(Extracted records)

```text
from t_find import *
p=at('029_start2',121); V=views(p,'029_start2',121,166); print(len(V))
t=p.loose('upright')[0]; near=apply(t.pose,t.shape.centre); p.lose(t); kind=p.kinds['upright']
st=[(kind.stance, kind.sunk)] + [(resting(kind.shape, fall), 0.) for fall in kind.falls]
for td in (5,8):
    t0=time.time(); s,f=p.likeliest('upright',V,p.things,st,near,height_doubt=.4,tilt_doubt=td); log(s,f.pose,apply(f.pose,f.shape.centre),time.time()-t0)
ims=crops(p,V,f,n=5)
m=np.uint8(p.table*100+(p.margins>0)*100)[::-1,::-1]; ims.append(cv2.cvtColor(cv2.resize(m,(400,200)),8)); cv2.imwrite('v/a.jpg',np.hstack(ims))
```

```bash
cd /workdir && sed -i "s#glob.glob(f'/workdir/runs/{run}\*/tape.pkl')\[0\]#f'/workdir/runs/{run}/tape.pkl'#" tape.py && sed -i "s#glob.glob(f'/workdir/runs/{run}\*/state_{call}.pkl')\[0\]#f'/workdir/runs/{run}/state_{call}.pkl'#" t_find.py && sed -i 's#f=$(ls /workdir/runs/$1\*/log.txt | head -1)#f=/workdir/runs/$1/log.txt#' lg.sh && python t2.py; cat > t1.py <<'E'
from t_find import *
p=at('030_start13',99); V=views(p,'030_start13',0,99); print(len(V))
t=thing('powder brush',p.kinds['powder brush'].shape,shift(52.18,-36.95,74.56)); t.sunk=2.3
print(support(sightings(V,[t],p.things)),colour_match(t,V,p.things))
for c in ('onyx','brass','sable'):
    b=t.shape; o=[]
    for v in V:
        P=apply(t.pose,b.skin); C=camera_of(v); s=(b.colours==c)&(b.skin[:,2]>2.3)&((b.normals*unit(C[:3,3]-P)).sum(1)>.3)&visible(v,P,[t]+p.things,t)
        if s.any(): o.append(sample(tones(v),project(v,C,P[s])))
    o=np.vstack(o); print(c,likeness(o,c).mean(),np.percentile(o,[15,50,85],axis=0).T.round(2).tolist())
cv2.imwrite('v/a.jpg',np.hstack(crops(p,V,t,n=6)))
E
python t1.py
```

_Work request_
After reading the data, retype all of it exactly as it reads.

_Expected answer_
```text
from t_find import *
p=at('029_start2',121); V=views(p,'029_start2',121,166); print(len(V))
t=p.loose('upright')[0]; near=apply(t.pose,t.shape.centre); p.lose(t); kind=p.kinds['upright']
st=[(kind.stance, kind.sunk)] + [(resting(kind.shape, fall), 0.) for fall in kind.falls]
for td in (5,8):
    t0=time.time(); s,f=p.likeliest('upright',V,p.things,st,near,height_doubt=.4,tilt_doubt=td); log(s,f.pose,apply(f.pose,f.shape.centre),time.time()-t0)
ims=crops(p,V,f,n=5)
m=np.uint8(p.table*100+(p.margins>0)*100)[::-1,::-1]; ims.append(cv2.cvtColor(cv2.resize(m,(400,200)),8)); cv2.imwrite('v/a.jpg',np.hstack(ims))
```

```bash
cd /workdir && sed -i "s#glob.glob(f'/workdir/runs/{run}\*/tape.pkl')\[0\]#f'/workdir/runs/{run}/tape.pkl'#" tape.py && sed -i "s#glob.glob(f'/workdir/runs/{run}\*/state_{call}.pkl')\[0\]#f'/workdir/runs/{run}/state_{call}.pkl'#" t_find.py && sed -i 's#f=$(ls /workdir/runs/$1\*/log.txt | head -1)#f=/workdir/runs/$1/log.txt#' lg.sh && python t2.py; cat > t1.py <<'E'
from t_find import *
p=at('030_start13',99); V=views(p,'030_start13',0,99); print(len(V))
t=thing('powder brush',p.kinds['powder brush'].shape,shift(52.18,-36.95,74.56)); t.sunk=2.3
print(support(sightings(V,[t],p.things)),colour_match(t,V,p.things))
for c in ('onyx','brass','sable'):
    b=t.shape; o=[]
    for v in V:
        P=apply(t.pose,b.skin); C=camera_of(v); s=(b.colours==c)&(b.skin[:,2]>2.3)&((b.normals*unit(C[:3,3]-P)).sum(1)>.3)&visible(v,P,[t]+p.things,t)
        if s.any(): o.append(sample(tones(v),project(v,C,P[s])))
    o=np.vstack(o); print(c,likeness(o,c).mean(),np.percentile(o,[15,50,85],axis=0).T.round(2).tolist())
cv2.imwrite('v/a.jpg',np.hstack(crops(p,V,t,n=6)))
E
python t1.py
```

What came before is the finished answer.